ПРОТИВ БЕЗДАРНЫХ ПОЭТОВ И ПЛАГИАТОРОВ. Эпиграммы Марциала – свидетельства, по которым можно судить о некоторых сторонах художественной жизни Рима. Всеобщее увлечение поэзией стимулировало появление в столице немалого числа графоманов и рифмоплетов, жадно ищущих признания.
Нередко богачи, покровительствовавшие поэтам, не довольствовались стихотворной лестью в свой адрес. Им не терпелось самим испытать силы на поэтическом поприте; Марциалу же приходилось «рецензировать» их, как правило, низкопробные вирши. Настоящим бедствием стало распространение целого сонма неутомимых плагиаторов, которые подхватывали на лету распространявшиеся по городу эпиграммы Марциала, слегка их переиначивали и выдавали за свои. Марциал так на это отзывался:
Бездарности вызывали у Марциала горькую усмешку:
Мне говорят, будто ты, Фидентин, мои сочиненья
Всем декларируешь так, точно их сам написал.
Коль за мои признаешь, стихи тебе даром отдам я.
Коль за свои – покупай: право получишь за них.
МАСТЕРСТВО МАРЦИАЛА И ЕГО ЗНАЧЕНИЕ. Эпиграммы Марциала получили мировое признание. В них ярко проявились наблюдательность поэта, его остроумие и ирония, счастливая «римская» способность выразить мысль с безупречным лаконизмом.

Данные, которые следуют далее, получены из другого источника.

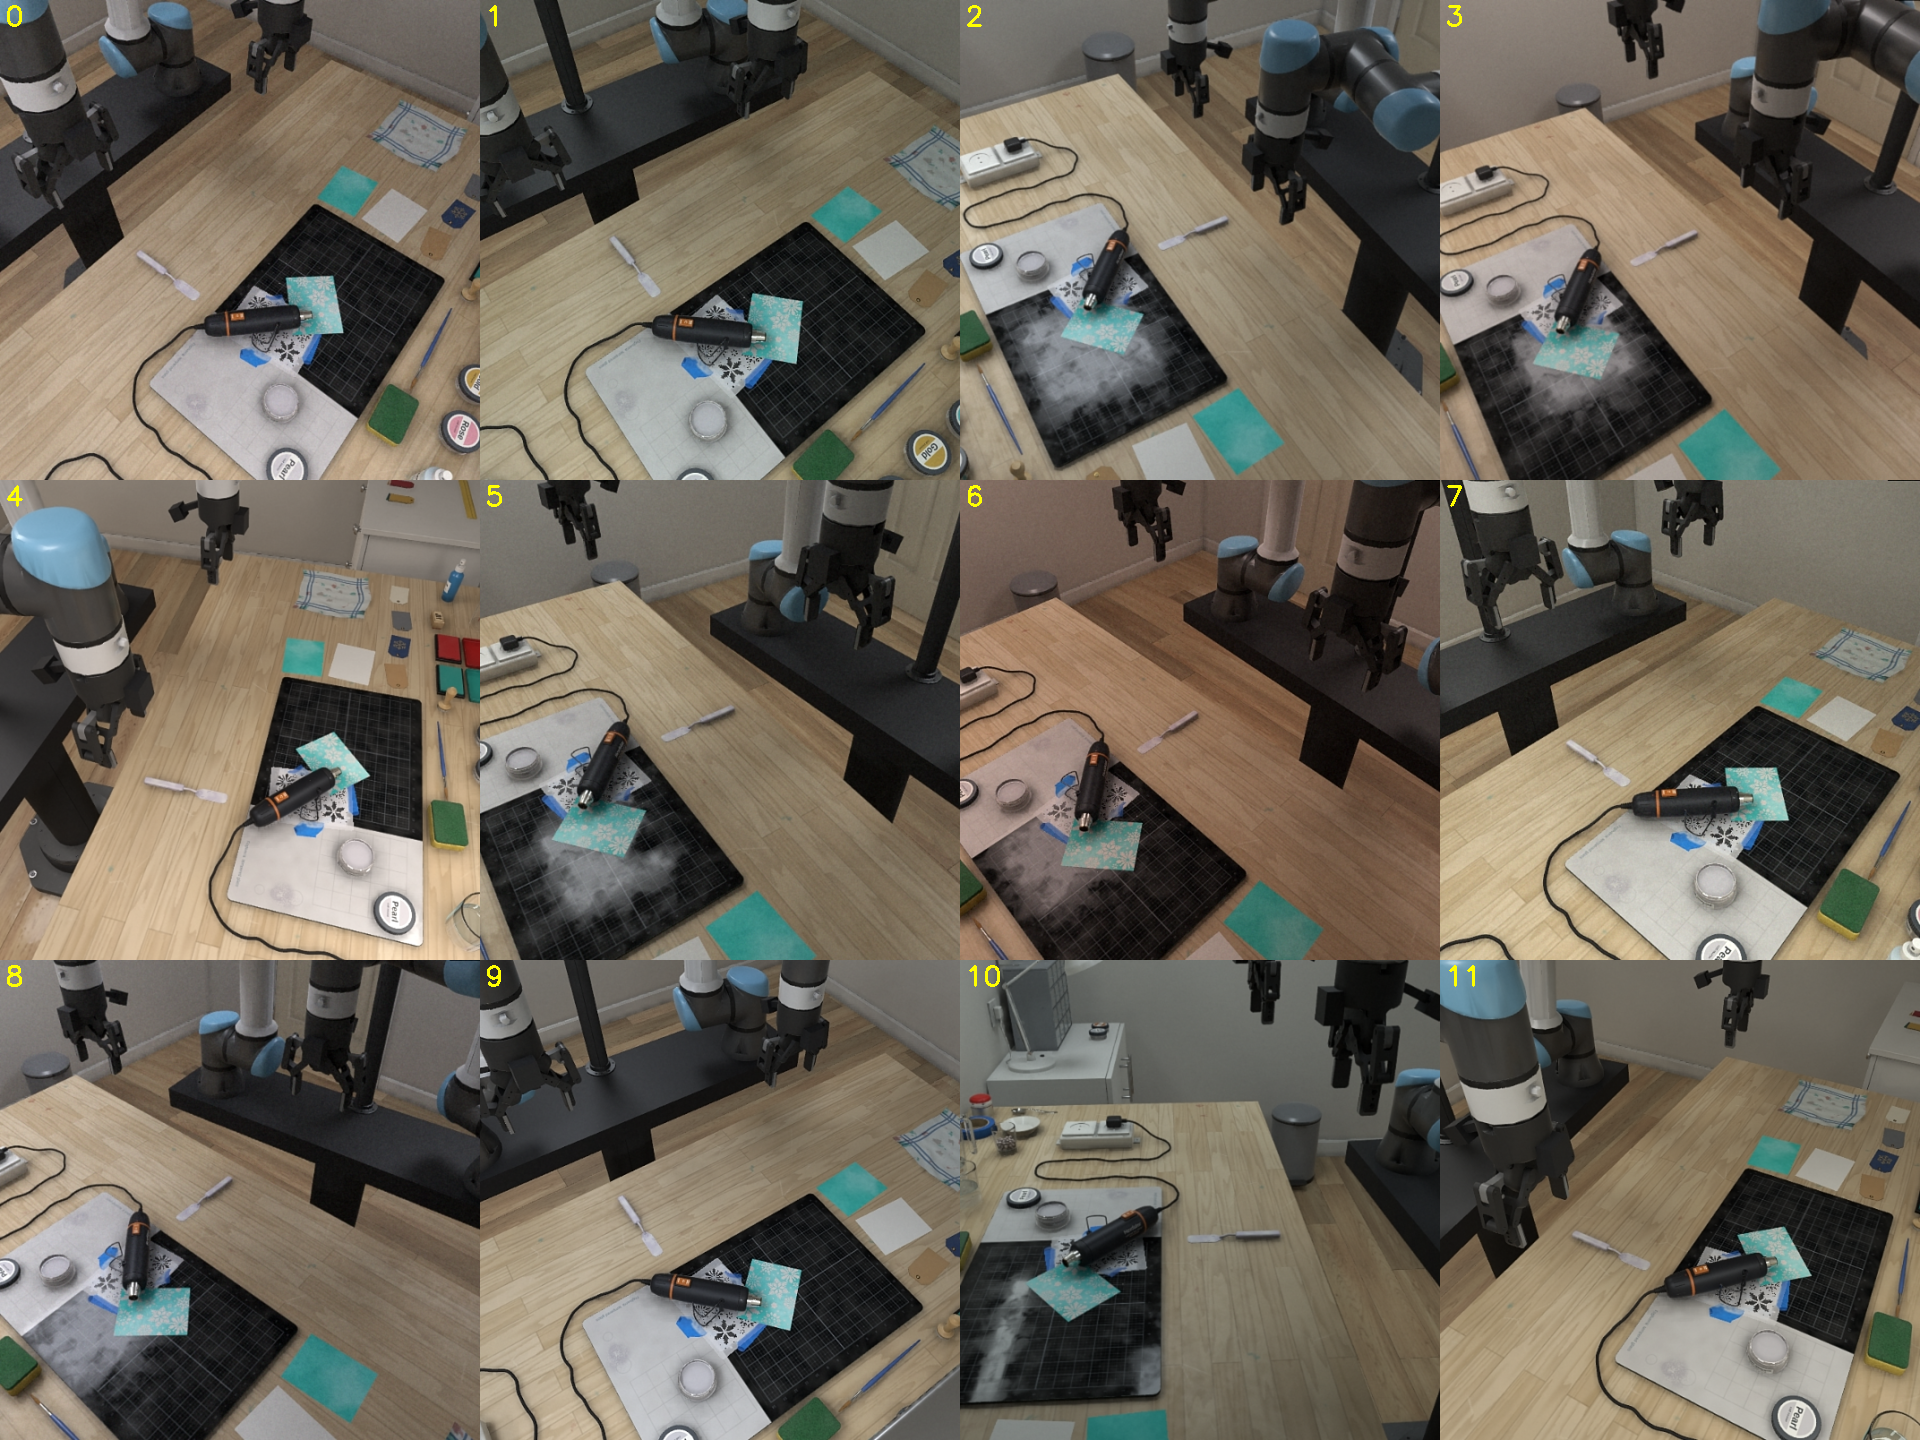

Сентенции, которые «пропитывают» его эпиграммы, афористичны, близки к пословицам: «Не бойся последнего дня, но призывать не спеши»; «Тот, кто живет повсюду, нигде не живет»; «Слава, приходящая к тому, кто стал уже прахом, запоздалая слава»; «Книга, чтоб вечною стать, быть вдохновенной должна»; «Тот скорбит искренне, кто скорбит без свидетеля»; «Жизнь не в том, чтобы жить, а в том, чтобы быть здоровым».
Ты не читал ничего, а хочешь казаться поэтом.
Будь чем угодно, Мамарк, – только стихов не читай.
Жанр эпиграммы получил широкое бытование в западноевропейской поэзии, особенно в эпоху Возрождения и классицизма. Боккаччо опубликовал найденную им рукопись эпиграмм Марциала. Выдающийся немецкий просветитель, драматург, теоретик искусства и критик Г. Э. Лессинг в своей работе об эпиграмме опирался на опыт Марциала. Любили римского поэта Гёте и Шиллер. В России его поклонником был А. С. Пушкин. «Кипящий Марциал, дурачеств римских бич», – так отозвался о нем поэт П. А. Вяземский.